Perry, Davis-Besse scandal stings FirstEnergy again with new FERC fine

By ExchangeMonitor

Another federal agency has financially penalized FirstEnergy Corp. for its involvement in a 2019 bribery scandal.

In a Dec. 15 agreement, FirstEnergy agreed to pay a $3.86 million fine to the Federal Energy Regulatory Commission (FERC) for not being up front with FERC auditors, between 2015 and the subsequent 2019 scandal, about almost $60 million the company funneled through a non-profit corporation to former Ohio House Speaker Larry householder (R) and four political allies.
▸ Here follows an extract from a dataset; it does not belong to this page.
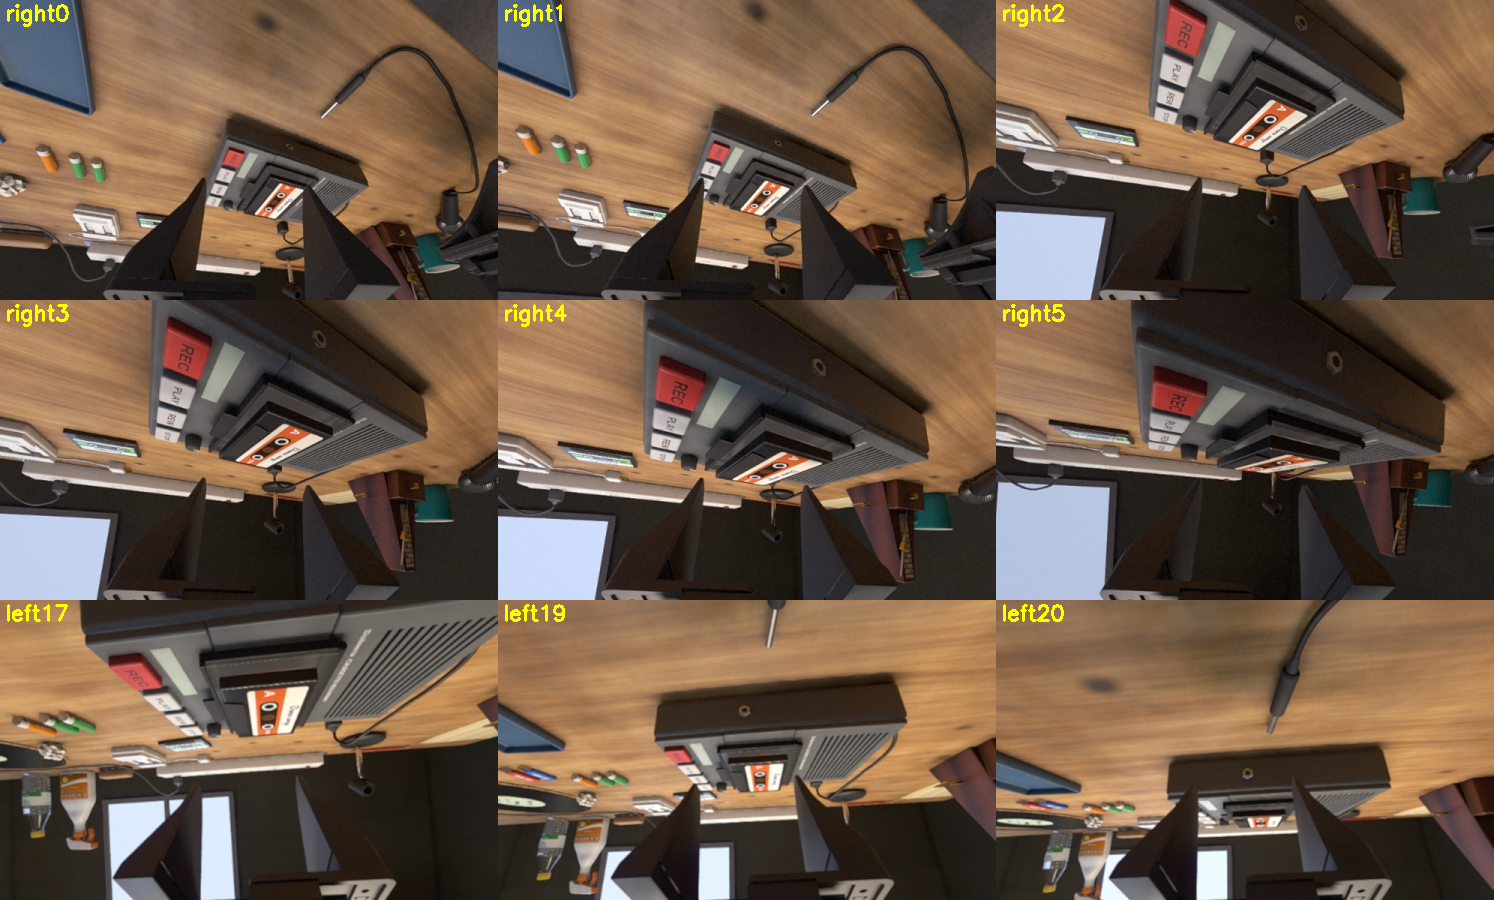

FirstEnergy was also not up front with FERC auditors about other money going to the former chairman of the Public Utilities Commission of Ohio, Sam Randazzo, who aided FirstEnergy in these efforts, according to the agreement.

FERC also now requires FirstEnergy to file annual reports for the next two years on efforts to improve compliance with future commission audits.

The $60 million went to Householder and his allies — three lobbyists and a campaign manager — through the non-profit Generation Now. The plan was to get Householder elected as speaker of the Ohio state House of Representatives, where he could pass a bill to provide $150 million in annual subsidies, at ratepayers’ expense, to two financially struggling Ohio reactors — Davis-Besse and Perry.

A FirstEnergy subsidiary owned the reactors at the time. The subsidiary has since gone bankrupt, split from FirstEnergy and is now an independent company called Energy Harbor.

In 2020, the FBI arrested Householder, three lobbyists and a former campaign chairman on money laundering charges. Householder and one lobbyist are fighting the charges. Two of the five have pleaded guilty. One lobbyist, Neil Clark, killed himself in early 2021. 

No one at FirstEnergy has been criminally charged in this matter.

As part of a separate settlement agreement with the state and federal government, FirstEnergy Corp. stipulated it paid $60 million to bribe Householder and the other four. The company agreed to pay a $230 million fine as part of this settlement and to cooperate fully with the feds and state on all follow-up matters.